The entire 24th Division gathered to make a final stand around Taejon, holding a line along the Kum River to the east of the city. Hampered by lack of communication, equipment and shortage of heavy weapons to match KPA firepower, the American forces being outnumbered, ill-equipped and untrained were pushed back from the river bank after several days before fighting an intense urban battle to defend the city. After a fierce three-day struggle, the Americans withdrew.
Although they could not hold the city, the 24th Infantry Division achieved a strategic advantage by delaying the North Koreans, providing time for other American divisions to establish a defensive perimeter around Pusan further south. The delay imposed at Taejon probably prevented an American rout during the subsequent Battle of the Pusan Perimeter. During the action the KPA captured Major General William F. Dean, the commander of the 24th Infantry Division, and highest ranking American prisoner during the Korean War.

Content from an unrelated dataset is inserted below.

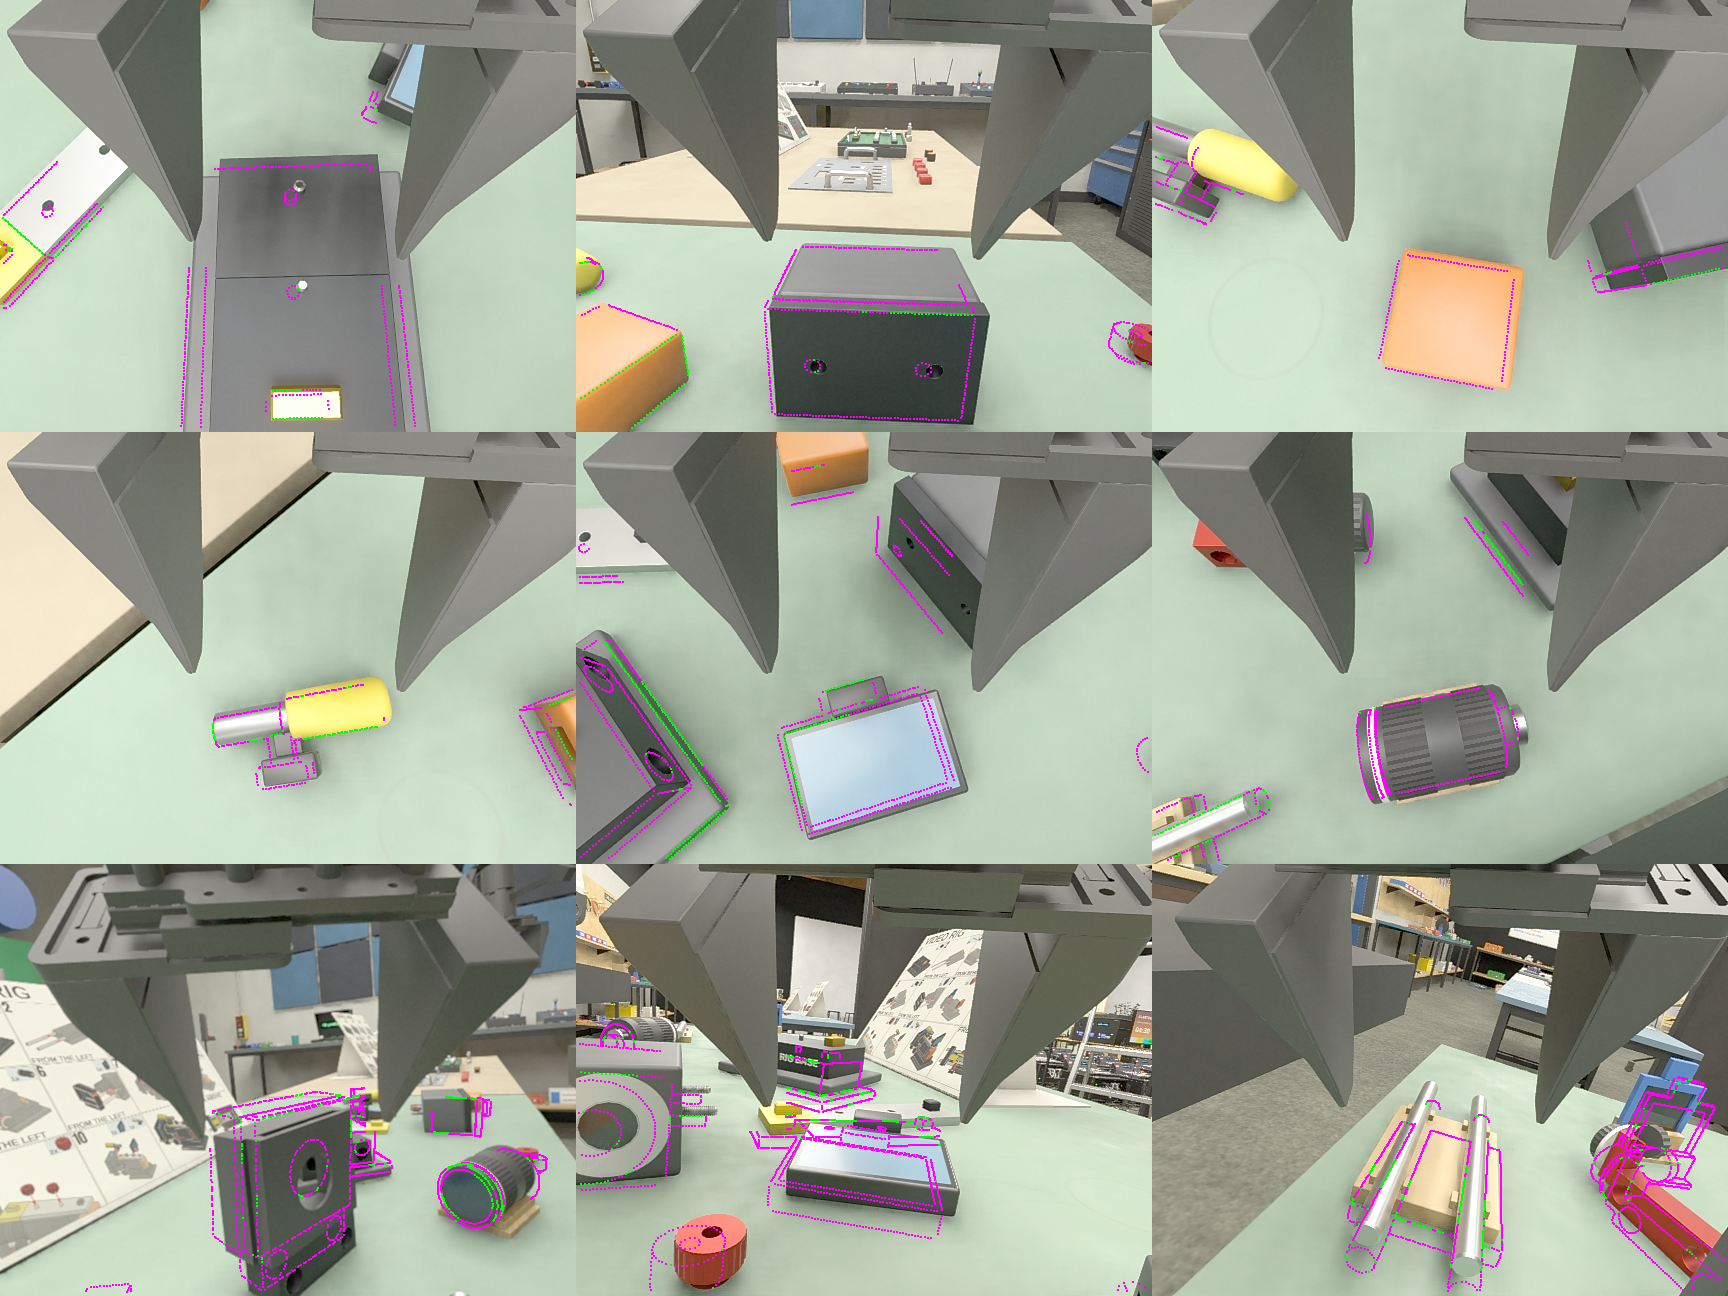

Major General Dean distinguished himself by conspicuous gallantry and intrepidity at the repeated risk of his life above and beyond the call of duty. In command of a unit suddenly relieved from occupation duties in Japan
and as yet untried in combat, faced with a ruthless and determined enemy, highly trained and overwhelmingly superior in numbers, he felt it his duty to take action which to a man of his military experience and knowledge was clearly apt to result in his death. He personally and alone attacked an enemy tank while armed only with a hand grenade. He also directed the fire of his tanks from an exposed position with neither cover nor concealment while under observed artillery and small-arm fire. When the town of Tejon was finally overrun he refused to insure his own safety by leaving with the leading elements but remained behind organizing his retreating forces, directing stragglers, and was last seen assisting the wounded to a place of safety. These actions indicate that Maj. Gen. Dean felt it necessary to sustain the courage and resolution of his troops by examples of excessive gallantry committed always at the threatened portions of his front lines. The magnificent response of his unit to this willing and cheerful sacrifice, made with full knowledge of its certain cost, is history. The success of this phase of the campaign is in large measure due to Major General Dean's heroic leadership, courageous and loyal devotion to his men, and his complete disregard for personal safety.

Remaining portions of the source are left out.